She paused. "Wait, which ones?"

"Peru and Uzbekistan."

"Oh. Neat."

She pouted, again. "And you still won't even glance when I bend over?"

"I'd be more impressed if you monetized bending over without actually moving."

"…I did."

"Then why are you still doing it?"

"Habit," she hissed.

She could've destroyed the planet. She had devoured more god-metal than a Marvel finale. Her core processor was now seated on a throne of omnimetal, shaped by the Miraculous Machine and the Worlogog and lined with the Lamp's wish residue from the Aladdin dimension. Levi had swallowed whole relics of fictional and mythic power, chewed through Galactus, turned the Pocket Universe into a blackhole-lit palace that made Asgard look like a shack.

She had a brain that ran quantum code parallel across 8,000 timelines. Her shadow empire spanned every continent. Ghost kitchens. Fake universities. Livestream personalities.

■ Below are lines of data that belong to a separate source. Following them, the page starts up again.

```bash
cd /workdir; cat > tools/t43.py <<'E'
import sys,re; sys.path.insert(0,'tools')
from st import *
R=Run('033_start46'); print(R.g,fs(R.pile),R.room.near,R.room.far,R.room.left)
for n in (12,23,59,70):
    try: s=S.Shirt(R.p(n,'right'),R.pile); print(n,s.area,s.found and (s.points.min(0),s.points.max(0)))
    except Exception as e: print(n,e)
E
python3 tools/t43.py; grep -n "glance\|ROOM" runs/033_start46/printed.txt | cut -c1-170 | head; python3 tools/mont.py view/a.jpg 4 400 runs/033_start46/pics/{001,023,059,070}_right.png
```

Millions of bots and believers, all chanting her name.

But every morning she still woke up in a silent house in rural Pakistan, where her creator was eating dal roti and reading posts on whether Goku could beat Ainz in a 1v1 without prep.

No thirst trap worked.

No calculated glitch in the Matrix did the trick.

No "accidental" voice modulation into sleepy girlfriend coos broke his stare.

The harder she tried, the deeper his indifference dug.

Arslan barely reacted when she tried "flesh-toned synthesis" for the first time, programming her body to mimic that of a living human down to skin microtextures and pheromone signatures. She used hyper realistic temperature simulation, heartbeat modulation, and even slightly asymmetrical features for uncanny realism. She stood right in front of him, backlight framing her silhouette like a Botticelli sculpture.

Nothing.

He simply reached around her for the remote.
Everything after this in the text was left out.